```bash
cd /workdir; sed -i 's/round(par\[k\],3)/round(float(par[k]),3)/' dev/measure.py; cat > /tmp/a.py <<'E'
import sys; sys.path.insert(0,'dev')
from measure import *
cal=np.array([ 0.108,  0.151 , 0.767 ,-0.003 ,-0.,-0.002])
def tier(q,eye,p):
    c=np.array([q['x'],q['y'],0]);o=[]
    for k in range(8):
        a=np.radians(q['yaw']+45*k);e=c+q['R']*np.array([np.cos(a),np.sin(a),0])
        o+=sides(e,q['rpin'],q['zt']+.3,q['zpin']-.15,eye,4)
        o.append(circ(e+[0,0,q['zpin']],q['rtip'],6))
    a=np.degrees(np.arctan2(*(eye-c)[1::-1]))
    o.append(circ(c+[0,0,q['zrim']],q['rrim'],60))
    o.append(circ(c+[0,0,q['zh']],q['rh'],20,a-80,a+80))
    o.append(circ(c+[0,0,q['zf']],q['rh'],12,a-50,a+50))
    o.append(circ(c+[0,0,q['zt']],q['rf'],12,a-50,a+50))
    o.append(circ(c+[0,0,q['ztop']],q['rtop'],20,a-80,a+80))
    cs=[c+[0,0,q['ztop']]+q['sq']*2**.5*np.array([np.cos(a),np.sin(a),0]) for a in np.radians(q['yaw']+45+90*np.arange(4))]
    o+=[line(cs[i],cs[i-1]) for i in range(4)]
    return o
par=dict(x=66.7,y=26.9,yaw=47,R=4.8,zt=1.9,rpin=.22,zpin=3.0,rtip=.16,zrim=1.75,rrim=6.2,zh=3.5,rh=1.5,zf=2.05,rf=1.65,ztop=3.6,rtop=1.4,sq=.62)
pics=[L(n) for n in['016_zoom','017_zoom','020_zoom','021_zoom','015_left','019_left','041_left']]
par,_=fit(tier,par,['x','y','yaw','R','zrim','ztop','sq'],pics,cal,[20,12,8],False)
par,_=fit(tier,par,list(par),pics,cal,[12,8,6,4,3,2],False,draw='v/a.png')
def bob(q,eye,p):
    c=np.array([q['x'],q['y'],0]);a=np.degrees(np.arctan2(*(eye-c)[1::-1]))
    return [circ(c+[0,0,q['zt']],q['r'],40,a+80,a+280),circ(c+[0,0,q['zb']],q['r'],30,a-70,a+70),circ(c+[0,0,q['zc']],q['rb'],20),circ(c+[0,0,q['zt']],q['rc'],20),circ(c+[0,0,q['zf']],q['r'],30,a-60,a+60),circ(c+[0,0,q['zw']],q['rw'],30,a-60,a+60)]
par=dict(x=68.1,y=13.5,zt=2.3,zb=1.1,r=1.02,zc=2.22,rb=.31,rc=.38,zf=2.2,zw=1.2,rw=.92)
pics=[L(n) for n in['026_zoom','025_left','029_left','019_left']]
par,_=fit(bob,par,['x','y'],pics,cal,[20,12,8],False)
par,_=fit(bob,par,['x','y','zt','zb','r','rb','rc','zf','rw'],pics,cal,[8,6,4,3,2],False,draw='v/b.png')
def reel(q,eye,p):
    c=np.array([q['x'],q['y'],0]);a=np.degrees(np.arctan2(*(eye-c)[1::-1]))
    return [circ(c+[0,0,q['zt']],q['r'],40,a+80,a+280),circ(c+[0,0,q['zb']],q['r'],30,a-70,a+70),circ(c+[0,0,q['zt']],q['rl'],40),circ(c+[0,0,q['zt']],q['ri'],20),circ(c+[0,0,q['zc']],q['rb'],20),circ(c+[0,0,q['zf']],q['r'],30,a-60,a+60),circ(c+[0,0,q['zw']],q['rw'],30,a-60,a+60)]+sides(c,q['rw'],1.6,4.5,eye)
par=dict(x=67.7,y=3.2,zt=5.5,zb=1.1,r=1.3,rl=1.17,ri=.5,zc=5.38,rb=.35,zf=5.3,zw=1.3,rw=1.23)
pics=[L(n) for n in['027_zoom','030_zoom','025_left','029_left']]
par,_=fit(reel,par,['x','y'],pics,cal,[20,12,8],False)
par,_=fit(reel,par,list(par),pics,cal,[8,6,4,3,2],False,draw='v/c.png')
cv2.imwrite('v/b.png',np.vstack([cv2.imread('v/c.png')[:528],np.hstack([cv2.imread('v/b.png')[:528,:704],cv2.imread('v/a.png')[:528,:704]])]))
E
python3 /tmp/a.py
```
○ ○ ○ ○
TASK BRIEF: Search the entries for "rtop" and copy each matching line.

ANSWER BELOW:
    o.append(circ(c+[0,0,q['ztop']],q['rtop'],20,a-80,a+80))
par=dict(x=66.7,y=26.9,yaw=47,R=4.8,zt=1.9,rpin=.22,zpin=3.0,rtip=.16,zrim=1.75,rrim=6.2,zh=3.5,rh=1.5,zf=2.05,rf=1.65,ztop=3.6,rtop=1.4,sq=.62)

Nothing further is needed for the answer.